“¡Todo lo puedo en Cristo que me fortalece!” (Filipenses 4:13)

CRISTO DA FORTALEZA 

Qué audaces afirmaciones hicieron esos cristianos de los primeros tiempos. En Hechos capítulo 3, Pedro se dirigió al cojo de nacimiento que pedía limosna: “En el nombre de Jesucristo de Nazaret, ¡levántate y anda!” (versículo 6). Cuando la multitud fue corriendo a ver el milagro, Pedro predicó un poderoso sermón. Animó a la gente a ver en Jesús al Salvador prometido. Observe la audacia que había en sus palabras: “Porque Moisés dijo: ‘El Señor su Dios les levantará un profeta de entre sus hermanos, como me levantó a mí. Ustedes deben atender a todo lo que él les diga. Todo aquel que no escuche a ese profeta, será eliminado del pueblo” (Hechos 3:22,23). Esas eran palabras audaces, dichas con amor a los corazones endurecidos que necesitaban escucharlas.
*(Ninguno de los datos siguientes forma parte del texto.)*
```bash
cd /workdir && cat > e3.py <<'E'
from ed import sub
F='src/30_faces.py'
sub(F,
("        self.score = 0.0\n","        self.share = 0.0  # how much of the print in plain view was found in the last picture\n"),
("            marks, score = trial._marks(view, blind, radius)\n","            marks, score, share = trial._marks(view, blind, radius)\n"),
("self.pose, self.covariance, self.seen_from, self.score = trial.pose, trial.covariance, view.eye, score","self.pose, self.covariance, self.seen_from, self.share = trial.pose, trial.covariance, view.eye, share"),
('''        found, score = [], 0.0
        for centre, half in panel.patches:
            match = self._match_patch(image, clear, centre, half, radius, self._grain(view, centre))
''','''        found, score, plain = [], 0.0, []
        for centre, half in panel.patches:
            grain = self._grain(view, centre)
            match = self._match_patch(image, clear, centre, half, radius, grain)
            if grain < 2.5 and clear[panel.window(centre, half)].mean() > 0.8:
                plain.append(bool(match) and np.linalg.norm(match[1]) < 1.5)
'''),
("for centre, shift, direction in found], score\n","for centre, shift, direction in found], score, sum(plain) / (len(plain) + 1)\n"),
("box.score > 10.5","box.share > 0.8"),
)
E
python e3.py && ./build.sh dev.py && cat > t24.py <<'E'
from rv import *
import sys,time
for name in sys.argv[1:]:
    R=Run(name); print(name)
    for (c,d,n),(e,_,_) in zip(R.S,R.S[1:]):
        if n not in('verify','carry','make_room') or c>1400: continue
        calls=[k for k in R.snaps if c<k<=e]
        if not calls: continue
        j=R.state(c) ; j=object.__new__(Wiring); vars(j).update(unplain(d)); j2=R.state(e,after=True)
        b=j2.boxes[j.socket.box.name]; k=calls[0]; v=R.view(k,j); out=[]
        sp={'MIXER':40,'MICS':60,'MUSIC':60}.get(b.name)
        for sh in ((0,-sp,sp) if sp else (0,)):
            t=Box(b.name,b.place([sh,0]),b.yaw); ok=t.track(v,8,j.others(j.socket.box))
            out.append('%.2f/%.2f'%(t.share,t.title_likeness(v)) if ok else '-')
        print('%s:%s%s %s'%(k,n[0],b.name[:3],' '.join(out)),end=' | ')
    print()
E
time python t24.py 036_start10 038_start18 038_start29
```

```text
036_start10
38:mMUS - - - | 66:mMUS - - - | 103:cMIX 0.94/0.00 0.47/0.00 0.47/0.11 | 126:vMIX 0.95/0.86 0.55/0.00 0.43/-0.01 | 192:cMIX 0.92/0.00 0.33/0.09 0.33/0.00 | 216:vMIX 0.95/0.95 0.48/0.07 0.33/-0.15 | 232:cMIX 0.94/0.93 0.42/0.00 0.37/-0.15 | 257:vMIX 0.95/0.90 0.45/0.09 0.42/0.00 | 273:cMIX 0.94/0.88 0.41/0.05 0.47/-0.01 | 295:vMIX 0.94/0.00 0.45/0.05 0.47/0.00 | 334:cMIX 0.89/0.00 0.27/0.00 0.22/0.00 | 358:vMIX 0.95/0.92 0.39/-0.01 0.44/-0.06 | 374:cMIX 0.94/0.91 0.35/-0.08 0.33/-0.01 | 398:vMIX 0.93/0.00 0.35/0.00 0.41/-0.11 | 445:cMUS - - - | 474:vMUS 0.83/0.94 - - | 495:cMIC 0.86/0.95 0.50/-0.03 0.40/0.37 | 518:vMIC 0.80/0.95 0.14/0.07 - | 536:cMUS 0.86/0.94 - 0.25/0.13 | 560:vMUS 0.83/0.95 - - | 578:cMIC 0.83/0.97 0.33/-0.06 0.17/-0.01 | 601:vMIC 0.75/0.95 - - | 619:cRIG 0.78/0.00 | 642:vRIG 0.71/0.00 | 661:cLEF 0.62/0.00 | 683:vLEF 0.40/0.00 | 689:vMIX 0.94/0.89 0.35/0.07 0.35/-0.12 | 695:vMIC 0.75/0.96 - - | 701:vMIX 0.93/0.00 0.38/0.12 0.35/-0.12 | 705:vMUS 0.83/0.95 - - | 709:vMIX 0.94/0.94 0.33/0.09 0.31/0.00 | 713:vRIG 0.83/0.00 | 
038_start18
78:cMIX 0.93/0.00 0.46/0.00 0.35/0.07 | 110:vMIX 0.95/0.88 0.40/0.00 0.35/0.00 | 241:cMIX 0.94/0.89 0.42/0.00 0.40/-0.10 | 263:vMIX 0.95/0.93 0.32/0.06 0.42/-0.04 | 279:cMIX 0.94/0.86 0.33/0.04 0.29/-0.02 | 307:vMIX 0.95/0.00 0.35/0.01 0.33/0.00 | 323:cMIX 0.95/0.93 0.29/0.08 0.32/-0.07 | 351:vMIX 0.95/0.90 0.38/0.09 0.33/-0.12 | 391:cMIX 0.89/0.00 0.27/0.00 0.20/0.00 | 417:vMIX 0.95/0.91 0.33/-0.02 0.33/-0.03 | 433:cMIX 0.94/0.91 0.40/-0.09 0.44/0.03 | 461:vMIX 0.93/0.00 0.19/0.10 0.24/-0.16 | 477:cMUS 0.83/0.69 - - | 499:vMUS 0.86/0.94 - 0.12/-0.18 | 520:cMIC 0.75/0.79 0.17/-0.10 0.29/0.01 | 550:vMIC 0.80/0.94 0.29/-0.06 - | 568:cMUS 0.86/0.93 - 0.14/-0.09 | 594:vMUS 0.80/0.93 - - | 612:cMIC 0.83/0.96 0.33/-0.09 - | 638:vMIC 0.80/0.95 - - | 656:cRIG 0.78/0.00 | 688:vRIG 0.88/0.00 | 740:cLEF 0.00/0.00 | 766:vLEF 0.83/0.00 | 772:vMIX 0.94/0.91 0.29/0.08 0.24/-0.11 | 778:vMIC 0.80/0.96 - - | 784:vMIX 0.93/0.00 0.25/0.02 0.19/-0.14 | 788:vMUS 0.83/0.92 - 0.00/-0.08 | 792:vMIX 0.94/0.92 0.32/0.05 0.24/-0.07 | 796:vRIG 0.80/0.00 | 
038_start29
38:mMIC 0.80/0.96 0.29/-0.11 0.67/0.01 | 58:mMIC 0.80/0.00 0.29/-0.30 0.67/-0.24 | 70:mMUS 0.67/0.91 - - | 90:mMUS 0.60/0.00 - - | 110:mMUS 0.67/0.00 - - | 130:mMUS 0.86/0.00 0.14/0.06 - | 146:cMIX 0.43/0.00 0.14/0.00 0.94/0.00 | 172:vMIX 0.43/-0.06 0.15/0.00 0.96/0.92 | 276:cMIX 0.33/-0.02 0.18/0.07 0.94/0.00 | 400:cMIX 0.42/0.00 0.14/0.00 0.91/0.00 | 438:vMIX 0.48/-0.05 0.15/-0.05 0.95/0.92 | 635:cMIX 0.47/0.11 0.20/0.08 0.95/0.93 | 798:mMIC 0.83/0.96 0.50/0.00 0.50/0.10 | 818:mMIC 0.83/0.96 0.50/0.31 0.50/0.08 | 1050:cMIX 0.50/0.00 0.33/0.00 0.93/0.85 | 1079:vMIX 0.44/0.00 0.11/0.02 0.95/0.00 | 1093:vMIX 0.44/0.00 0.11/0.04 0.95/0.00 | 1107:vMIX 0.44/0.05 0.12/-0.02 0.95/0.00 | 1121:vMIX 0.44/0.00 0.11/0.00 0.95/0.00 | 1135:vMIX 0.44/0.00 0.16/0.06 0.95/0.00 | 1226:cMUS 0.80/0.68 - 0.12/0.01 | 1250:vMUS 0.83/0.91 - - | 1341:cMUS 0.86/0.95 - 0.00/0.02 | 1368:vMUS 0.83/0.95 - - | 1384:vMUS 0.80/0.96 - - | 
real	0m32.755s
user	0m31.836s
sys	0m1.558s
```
No era fácil proclamar el evangelio en esos días. Los fariseos que acosaron a Jesús todavía estaban en Jerusalén para acosar a los discípulos. Parecían estar por todos lados, porque le seguían los pasos a Pablo a dondequiera que fuera. Pero Pablo podía alegrarse: “¡Todo lo puedo en Cristo que me fortalece!”.

¡Qué ánimo e intrepidez mostraron esos cristianos mientras enfrentaban persecución, peligro y hasta la pérdida de sus vidas! ¡Si tan solo nosotros los cristianos pudiéramos hoy en día ser tan audaces!

¡Sí podemos! El Salvador que instruyó y animó a los cristianos de los primeros tiempos es el mismo todopoderoso Salvador que está con nosotros y nos anima en nuestra vida de fe. Él ha llenado su palabra de promesas, promesas que cumplirá. Considere estas promesas adicionales para su consuelo:

“Dios es nuestro amparo y fortaleza, nuestro pronto auxilio en todos los problemas” (Salmo 46:1).

“Así que mi Dios suplirá todo lo que les falte, conforme a sus riquezas en gloria en Cristo Jesús” (Filipenses 4:19).

“Dios es fiel y no permitirá que ustedes sean sometidos a una prueba más allá de lo que puedan resistir” (1 Corintios 10:13).

“No temas, Jacob, porque yo te redimí; yo te di tu nombre, Israel, y tú me perteneces” (Isaías 43:1).

“Y yo estaré con ustedes todos los días” (Mateo 28:20).

Una promesa tras otra. ¡Todas ellas firmes y verdaderas! El Rey de los cielos y la tierra, nuestro Señor y Salvador, respalda todas esas promesas.

No importa la seriedad del pecado, no importa lo desconcertante del problema, no importa que el desafío sea desalentador, no importa que la tentación sea seductora, no importa que los días sean sombríos, en Cristo podemos decir: “¡Todo lo puedo en Cristo que me fortalece!”.

Oración:

Señor Jesús, ayúdanos a depender de tu fortaleza en cada circunstancia de la vida todos los días. Tus promesas poderosas nos sustentan. Guíanos para que nos aferremos a ellas por medio de tu palabra. Amén.